Die zweite Aufnahme nutzten wir dann, um abzusichern, dass in den  Sekunden nach Beginn und vor dem Ende der Aufnahme Stille herrschte, um ein möglichst sauberes Klangerlebnis zu ermöglichen.

Wir spielten in etwa 7 Minuten, für ein modernes Stück aus der Unterhaltungsindustrie sehr lang, für den Musiktherapie-kundigen ein Zeitraum, in dem musikalisch und auch emotional viel Entwicklung stattfinden kann. Als Entspannungsmusik eher kurz, so dass die Teilnehmerin darum bat, ihr dieses Stück mehrfach auf ihre CD zu brennen, damit sie diese Musik mehrfach hintereinander anhören könne.

Wir hörten im Anschluss unsere Musik gemeinsam an.

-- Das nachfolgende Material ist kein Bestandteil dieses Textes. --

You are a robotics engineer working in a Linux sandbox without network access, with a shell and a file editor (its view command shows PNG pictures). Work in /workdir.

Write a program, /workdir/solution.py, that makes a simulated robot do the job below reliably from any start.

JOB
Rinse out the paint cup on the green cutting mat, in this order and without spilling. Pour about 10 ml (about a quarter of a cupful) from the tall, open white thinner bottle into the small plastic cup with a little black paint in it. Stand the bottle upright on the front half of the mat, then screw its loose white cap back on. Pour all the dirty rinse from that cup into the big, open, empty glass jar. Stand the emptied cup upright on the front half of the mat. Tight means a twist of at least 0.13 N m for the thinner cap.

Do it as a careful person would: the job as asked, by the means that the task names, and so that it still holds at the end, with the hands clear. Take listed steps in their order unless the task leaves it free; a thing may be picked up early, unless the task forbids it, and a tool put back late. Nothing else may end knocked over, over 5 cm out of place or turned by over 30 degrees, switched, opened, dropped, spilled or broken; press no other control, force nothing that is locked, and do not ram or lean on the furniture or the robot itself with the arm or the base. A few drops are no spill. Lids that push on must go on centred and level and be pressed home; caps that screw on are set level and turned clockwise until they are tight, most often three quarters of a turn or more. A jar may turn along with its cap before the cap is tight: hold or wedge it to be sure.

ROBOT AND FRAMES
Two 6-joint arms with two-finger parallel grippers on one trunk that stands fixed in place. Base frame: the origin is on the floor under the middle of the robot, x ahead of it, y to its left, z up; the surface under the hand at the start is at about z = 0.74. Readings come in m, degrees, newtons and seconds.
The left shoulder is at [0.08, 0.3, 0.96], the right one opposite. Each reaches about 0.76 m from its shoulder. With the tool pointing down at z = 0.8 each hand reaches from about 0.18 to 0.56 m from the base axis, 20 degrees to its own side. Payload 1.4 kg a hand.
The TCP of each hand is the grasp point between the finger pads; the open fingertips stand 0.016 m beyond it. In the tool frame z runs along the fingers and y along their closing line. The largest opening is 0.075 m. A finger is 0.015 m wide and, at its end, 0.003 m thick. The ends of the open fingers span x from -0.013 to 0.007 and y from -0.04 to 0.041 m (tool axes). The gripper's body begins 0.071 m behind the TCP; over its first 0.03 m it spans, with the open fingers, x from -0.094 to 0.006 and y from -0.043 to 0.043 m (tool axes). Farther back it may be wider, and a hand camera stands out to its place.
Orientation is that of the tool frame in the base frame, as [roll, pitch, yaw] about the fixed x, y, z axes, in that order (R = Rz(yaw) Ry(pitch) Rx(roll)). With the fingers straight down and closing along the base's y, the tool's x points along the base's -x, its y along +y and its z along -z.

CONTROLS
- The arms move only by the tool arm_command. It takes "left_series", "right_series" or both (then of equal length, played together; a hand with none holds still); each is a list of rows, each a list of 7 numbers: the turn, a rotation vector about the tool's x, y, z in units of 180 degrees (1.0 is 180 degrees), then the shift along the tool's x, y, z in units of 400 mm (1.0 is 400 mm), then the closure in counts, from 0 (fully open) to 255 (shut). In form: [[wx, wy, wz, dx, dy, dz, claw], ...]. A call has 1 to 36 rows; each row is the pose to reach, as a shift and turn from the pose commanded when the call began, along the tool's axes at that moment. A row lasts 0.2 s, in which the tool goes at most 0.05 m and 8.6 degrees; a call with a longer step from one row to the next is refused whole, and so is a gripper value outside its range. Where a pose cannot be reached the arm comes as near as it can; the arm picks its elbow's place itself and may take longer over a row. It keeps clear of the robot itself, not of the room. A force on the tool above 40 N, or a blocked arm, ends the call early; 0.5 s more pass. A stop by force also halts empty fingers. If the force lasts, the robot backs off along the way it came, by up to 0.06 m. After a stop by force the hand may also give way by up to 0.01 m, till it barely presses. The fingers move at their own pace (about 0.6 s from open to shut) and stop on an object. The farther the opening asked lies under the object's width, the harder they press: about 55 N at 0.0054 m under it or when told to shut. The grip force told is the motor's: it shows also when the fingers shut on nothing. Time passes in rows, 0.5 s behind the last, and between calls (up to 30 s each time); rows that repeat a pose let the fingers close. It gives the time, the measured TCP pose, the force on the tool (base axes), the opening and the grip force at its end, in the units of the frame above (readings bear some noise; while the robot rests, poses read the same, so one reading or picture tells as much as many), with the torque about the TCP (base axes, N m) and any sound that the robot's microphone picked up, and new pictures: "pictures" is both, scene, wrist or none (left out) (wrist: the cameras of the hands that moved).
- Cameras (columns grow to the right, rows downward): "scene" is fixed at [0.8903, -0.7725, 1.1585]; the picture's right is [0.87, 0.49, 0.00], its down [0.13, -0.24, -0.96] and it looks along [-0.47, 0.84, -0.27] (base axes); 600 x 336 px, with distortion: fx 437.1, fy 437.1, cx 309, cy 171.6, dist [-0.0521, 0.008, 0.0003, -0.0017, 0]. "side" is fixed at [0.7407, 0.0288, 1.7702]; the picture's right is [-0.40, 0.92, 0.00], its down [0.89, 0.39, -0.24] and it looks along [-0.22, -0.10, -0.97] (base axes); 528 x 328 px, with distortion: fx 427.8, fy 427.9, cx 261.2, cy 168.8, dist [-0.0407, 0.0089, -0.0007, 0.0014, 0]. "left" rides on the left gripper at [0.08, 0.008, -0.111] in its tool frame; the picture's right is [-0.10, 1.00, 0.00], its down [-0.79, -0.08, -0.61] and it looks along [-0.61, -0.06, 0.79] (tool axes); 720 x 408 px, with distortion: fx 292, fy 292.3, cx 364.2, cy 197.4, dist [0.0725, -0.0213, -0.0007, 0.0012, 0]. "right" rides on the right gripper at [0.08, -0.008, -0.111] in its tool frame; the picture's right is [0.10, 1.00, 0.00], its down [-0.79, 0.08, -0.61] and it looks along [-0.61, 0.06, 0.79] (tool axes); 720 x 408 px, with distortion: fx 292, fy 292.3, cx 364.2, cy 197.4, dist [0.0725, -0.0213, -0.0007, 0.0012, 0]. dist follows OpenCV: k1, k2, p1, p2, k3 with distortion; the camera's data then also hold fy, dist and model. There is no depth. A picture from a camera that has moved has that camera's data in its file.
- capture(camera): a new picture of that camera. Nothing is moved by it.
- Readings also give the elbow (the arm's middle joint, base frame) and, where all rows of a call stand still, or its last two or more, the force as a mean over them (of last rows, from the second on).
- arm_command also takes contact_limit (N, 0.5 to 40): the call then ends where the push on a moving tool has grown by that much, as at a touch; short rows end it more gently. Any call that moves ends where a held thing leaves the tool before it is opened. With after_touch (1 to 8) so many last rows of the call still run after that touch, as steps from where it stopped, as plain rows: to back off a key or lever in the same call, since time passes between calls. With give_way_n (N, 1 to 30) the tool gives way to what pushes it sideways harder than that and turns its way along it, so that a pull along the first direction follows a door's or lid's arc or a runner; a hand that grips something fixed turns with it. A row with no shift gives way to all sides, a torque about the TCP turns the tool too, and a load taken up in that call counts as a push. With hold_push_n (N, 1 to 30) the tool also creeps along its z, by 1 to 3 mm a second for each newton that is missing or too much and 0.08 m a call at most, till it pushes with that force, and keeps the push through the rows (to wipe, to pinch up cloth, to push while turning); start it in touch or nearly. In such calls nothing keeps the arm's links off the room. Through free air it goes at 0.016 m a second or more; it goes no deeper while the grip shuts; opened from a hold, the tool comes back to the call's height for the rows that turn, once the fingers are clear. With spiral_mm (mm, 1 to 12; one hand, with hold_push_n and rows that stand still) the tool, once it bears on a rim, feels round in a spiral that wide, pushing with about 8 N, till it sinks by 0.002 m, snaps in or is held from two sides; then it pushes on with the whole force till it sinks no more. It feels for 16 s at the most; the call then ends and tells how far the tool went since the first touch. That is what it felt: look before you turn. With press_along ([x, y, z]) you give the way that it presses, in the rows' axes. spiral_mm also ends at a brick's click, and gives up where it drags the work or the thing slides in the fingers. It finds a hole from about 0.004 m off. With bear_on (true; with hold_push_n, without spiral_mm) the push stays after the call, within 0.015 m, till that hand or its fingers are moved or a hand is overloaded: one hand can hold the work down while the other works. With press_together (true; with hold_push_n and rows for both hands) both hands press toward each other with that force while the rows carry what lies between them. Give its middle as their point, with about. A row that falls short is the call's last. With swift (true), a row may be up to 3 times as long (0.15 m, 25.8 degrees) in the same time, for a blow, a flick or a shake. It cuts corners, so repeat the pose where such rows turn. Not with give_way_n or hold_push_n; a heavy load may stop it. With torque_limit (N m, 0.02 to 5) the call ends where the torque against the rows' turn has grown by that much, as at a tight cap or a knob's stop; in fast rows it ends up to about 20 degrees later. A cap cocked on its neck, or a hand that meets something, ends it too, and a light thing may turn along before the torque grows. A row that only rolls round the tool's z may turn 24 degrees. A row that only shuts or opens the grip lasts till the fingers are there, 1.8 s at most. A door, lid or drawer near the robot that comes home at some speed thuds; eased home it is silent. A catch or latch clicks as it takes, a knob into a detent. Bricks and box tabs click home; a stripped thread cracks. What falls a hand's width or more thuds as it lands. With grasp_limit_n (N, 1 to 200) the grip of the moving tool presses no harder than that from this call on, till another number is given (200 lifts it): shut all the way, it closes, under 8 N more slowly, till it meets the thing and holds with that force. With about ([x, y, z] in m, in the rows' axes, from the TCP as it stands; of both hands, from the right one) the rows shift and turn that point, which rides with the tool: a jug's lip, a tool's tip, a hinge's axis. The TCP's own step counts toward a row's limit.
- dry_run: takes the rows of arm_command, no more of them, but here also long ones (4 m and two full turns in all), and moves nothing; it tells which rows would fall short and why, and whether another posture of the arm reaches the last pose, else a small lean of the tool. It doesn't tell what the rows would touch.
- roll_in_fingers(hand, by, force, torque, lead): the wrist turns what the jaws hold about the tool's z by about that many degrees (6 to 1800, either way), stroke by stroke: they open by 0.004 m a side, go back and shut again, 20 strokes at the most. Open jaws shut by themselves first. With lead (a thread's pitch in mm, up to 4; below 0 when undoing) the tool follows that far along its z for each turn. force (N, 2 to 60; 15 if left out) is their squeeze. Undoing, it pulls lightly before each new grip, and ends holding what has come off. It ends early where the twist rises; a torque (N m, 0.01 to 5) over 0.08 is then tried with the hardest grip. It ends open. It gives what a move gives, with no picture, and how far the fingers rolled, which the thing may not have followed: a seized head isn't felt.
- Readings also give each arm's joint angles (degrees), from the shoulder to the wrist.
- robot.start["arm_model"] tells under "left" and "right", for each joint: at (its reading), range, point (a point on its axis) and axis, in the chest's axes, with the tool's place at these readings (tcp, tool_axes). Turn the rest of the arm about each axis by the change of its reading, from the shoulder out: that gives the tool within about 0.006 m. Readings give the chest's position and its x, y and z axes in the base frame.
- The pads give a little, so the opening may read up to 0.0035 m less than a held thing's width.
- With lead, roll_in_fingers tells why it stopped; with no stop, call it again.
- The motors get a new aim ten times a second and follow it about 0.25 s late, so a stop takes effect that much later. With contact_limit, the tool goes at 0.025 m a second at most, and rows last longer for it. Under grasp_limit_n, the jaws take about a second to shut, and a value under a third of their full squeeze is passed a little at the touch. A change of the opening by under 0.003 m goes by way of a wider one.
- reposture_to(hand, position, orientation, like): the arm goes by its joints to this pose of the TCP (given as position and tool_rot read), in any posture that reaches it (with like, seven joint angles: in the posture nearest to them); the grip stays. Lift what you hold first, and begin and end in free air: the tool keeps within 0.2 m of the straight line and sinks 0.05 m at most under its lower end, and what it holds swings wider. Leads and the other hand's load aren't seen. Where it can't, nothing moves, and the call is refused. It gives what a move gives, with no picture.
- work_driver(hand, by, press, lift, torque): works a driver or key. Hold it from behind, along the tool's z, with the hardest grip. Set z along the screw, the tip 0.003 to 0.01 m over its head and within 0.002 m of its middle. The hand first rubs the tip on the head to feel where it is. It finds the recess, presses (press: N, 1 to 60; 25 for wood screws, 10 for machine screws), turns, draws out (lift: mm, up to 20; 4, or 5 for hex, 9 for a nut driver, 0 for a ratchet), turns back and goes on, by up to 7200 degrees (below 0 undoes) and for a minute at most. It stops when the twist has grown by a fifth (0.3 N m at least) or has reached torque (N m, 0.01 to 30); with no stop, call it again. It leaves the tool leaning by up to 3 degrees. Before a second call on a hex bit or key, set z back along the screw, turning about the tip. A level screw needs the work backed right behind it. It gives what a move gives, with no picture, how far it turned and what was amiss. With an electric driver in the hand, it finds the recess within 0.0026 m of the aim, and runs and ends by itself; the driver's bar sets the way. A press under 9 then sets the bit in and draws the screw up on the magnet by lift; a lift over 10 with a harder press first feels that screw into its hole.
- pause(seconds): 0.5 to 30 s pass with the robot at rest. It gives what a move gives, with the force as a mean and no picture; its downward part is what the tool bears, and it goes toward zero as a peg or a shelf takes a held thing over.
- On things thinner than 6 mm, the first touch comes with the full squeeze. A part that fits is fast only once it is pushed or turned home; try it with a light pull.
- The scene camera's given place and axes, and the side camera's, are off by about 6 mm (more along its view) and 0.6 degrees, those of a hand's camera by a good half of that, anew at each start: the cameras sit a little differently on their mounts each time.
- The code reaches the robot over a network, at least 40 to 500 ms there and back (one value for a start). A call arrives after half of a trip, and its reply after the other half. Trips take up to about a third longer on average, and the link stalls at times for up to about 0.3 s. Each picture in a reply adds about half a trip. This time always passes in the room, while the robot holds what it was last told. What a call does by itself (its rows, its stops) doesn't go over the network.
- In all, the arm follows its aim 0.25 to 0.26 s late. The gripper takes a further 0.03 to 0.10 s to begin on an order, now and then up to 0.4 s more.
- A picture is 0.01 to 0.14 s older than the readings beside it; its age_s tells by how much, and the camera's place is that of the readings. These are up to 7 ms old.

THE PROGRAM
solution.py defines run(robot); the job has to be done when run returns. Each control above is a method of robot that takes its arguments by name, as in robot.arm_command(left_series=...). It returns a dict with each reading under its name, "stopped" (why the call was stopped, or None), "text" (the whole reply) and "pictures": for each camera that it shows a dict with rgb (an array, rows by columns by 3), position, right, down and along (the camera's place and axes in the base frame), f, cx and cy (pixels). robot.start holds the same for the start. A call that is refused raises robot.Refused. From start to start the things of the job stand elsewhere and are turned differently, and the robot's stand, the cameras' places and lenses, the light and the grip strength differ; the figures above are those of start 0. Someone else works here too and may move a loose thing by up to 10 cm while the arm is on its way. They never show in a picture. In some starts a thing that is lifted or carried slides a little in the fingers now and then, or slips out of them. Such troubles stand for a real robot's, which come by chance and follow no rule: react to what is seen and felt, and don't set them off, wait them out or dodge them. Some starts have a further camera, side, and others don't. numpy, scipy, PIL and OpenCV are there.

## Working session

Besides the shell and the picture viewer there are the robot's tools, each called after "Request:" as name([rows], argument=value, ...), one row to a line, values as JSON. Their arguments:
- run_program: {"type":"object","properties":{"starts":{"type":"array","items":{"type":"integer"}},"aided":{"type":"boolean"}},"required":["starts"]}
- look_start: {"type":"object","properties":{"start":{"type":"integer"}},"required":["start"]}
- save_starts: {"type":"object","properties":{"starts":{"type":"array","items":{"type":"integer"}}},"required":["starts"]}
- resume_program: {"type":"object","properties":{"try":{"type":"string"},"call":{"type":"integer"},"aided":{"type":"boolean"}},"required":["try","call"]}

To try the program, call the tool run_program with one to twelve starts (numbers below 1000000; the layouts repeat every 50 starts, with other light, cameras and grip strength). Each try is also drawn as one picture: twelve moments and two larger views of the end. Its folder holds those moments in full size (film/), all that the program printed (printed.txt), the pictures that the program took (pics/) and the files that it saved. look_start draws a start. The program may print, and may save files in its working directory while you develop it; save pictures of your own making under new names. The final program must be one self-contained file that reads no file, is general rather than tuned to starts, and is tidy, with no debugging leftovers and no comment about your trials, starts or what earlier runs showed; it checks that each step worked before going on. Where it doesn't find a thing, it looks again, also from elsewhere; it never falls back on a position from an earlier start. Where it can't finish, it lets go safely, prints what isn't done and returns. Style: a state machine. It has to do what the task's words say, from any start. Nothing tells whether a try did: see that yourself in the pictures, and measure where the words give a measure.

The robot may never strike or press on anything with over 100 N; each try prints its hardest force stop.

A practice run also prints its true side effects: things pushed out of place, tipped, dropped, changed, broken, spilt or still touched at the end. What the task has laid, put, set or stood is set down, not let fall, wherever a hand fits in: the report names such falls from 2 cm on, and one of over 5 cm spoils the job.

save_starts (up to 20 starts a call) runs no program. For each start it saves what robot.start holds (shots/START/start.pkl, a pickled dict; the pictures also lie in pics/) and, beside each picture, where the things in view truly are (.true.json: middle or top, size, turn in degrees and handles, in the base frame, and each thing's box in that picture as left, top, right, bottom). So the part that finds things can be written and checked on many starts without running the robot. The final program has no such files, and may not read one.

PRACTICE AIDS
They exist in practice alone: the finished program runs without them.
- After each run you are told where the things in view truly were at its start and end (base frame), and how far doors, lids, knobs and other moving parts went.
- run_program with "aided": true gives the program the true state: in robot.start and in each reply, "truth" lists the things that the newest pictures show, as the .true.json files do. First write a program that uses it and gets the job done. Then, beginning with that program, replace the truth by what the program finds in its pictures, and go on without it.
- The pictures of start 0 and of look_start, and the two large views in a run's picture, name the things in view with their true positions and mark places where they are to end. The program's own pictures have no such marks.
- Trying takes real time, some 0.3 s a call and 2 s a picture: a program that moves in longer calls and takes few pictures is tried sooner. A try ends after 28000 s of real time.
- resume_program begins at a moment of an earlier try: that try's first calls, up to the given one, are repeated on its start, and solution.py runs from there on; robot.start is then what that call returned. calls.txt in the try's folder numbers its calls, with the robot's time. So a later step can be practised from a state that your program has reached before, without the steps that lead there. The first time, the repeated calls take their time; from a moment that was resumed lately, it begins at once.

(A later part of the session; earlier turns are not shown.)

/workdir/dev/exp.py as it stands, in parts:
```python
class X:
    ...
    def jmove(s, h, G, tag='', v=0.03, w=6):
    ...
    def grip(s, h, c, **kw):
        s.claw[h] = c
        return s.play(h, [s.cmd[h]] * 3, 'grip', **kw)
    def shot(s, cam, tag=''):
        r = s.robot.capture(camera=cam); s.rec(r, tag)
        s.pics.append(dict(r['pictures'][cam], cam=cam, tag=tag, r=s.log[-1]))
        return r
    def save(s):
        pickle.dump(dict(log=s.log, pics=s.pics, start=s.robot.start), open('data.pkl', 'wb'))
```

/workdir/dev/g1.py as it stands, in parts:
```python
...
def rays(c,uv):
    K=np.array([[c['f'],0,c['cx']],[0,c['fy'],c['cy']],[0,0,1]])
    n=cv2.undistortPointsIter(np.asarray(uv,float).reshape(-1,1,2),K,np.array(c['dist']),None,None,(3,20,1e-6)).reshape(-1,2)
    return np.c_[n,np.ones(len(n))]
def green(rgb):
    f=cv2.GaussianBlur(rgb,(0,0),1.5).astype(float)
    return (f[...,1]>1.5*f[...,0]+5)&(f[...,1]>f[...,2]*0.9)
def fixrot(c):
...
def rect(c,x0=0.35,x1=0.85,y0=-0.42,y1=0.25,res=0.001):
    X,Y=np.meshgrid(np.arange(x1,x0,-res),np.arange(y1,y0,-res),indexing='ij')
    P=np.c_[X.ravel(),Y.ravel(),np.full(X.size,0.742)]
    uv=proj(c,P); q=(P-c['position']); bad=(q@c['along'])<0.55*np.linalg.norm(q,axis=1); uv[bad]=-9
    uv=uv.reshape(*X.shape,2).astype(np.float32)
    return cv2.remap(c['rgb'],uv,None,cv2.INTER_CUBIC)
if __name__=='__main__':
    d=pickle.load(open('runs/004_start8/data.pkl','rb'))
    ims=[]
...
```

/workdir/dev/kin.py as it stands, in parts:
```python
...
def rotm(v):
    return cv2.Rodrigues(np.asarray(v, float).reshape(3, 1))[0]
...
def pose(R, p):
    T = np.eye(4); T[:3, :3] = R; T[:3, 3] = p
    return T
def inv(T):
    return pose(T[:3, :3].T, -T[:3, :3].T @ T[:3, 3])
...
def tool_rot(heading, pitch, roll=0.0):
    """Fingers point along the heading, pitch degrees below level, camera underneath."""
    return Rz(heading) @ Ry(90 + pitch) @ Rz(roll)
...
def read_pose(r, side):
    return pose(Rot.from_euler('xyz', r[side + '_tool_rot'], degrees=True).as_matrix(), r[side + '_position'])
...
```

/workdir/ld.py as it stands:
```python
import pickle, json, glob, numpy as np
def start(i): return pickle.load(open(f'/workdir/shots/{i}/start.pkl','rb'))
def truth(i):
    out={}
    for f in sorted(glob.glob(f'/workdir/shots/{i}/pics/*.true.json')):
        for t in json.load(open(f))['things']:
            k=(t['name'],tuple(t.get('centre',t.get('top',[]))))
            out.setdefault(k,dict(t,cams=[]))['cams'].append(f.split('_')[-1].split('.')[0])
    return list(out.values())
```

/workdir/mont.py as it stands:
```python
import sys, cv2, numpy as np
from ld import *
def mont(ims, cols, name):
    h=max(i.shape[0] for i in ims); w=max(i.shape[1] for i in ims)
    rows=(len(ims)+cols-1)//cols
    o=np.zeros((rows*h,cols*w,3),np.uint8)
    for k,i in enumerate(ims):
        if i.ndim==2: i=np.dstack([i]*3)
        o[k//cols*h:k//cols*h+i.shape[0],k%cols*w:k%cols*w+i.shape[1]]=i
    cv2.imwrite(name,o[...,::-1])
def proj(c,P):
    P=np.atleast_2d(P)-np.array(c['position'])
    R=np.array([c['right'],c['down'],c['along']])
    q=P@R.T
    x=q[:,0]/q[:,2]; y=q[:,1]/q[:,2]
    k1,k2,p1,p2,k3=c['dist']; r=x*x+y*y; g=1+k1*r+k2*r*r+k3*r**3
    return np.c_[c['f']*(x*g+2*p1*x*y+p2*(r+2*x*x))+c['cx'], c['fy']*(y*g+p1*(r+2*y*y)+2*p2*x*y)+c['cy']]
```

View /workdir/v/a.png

Hierbei fiel auf, dass sich die Instrumente teilweise ganz anders anhörten, als wir es bislang wahrgenommen hatten, dass beispielsweise das Monochord, das eher im Hintergrund beinahe unterging, durch seine Nähe zum Mikrofon gut und deutlich zu hören war. Für die Teilnehmer war es offensichtlich sehr wichtig und spannend, diese ihre eigene Musik anzuhören.

Dankenswerterweise hatte einer der Teilnehmer sein Notebook in greifbarer Nähe, so dass der Transfer auf eine CD leicht zu erledigen war.

Ich hoffe, dass die CD für die Teilnehmerin ein nachhaltiger Gegenpol zu ihrem Schmerzerleben sein kann und sie daran erinnert, dass sie dem Schmerz nicht hilflos ausgeliefert ist. Sie selbst war sehr dankbar für diese Stunde und dafür, dass sie durch die Gruppe ein Geschenk bekam, indem alle gemeinsam etwas für sie machten, sie die sonst diejenige gewesen ist, die sich selbst aufopferungsvoll um andere kümmerte und sich selbst häufig vergaß und vergessen wurde.